Leading asset managers BlackRock and Fidelity backed China’s Communist Party writing itself into company law this year, according to disclosures revealed in the Financial Times.

The disclosures show that some of the world’s largest asset managers voted in favor of ranking the party above the boards of state-owned enterprises (SOEs).

More than 30 Hong Kong-listed SOEs, representing more than $1 tn in market capitalization, have so far amended their articles of association to embed the party, rather than the Chinese state, at the heart of each group.

More are expected to do so as part of a push by Beijing to improve productivity and transparency at SOEs, which account for about a fifth of the country’s economic output.

Party committees have been a familiar but often unwritten part of life for SOEs, but the decision to bring them out of the shadows has prompted soul-searching among investors who are under increasing global pressure to stand up to company boards.

Companies making changes include Sinopec, the state oil company, and China’s four biggest banks including ICBC, the world’s largest bank by assets.

In a sign executives recognize the sensitivity of the issue, many of them met big investors in the run-up to the votes to urge their support.

Disclosures reviewed by the FT show that while funds controlled by Vanguard and Norges Bank voted against the party’s inclusion, BlackRock, Fidelity and Schroders, voted in favor.

All three backed the changes being made at ICBC, whose new rules describe the committee’s role as to ‘ensure and supervise the bank’s implementation of policies and guidelines of the party and the state’.

The votes were held during company AGMs and needed a two-thirds majority to pass. While their majority state ownership made this an easy hurdle, most sought a high approval to help give them ‘face’ within China.

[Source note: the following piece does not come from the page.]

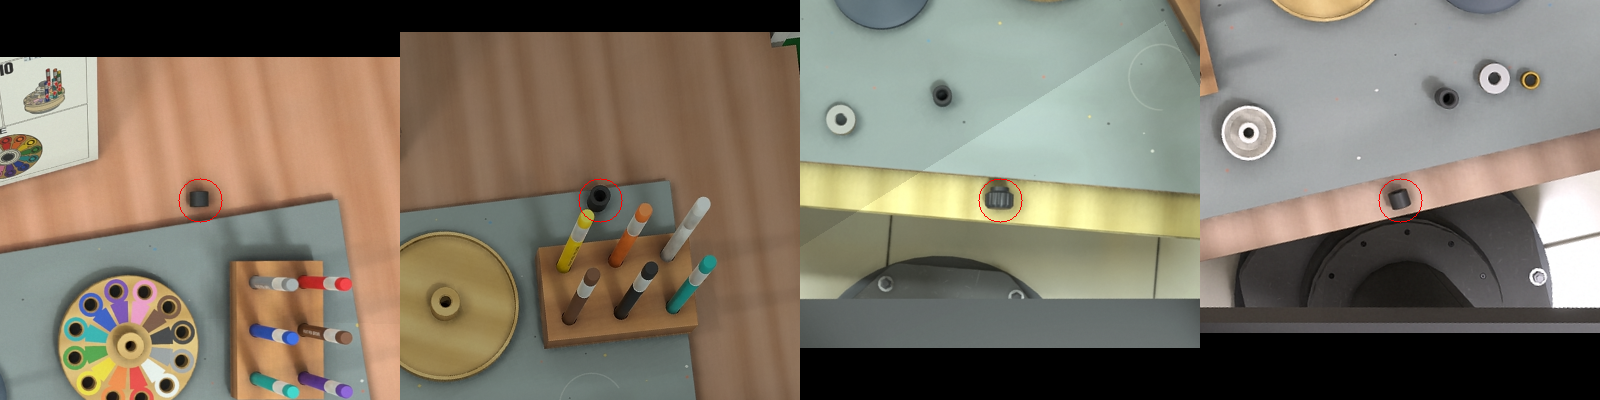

Yet 44 percent of non-state Hong Kong shareholders in China Construction Bank voted against the motion, as did 29 per cent of ICBC investors, according to FT calculations.

Investors have taken the view that making the Communist Party’s involvement explicit could help shareholders better understand the role played by party committees. ‘The committees have always been there,’ Jamie Allen, secretary-general of the Asian Corporate Governance Association, tells the paper.

‘They clearly complicate the role of the board within companies but, on the other hand, we hope [disclosure] leads to more transparency over what the committees do and that would be a positive.’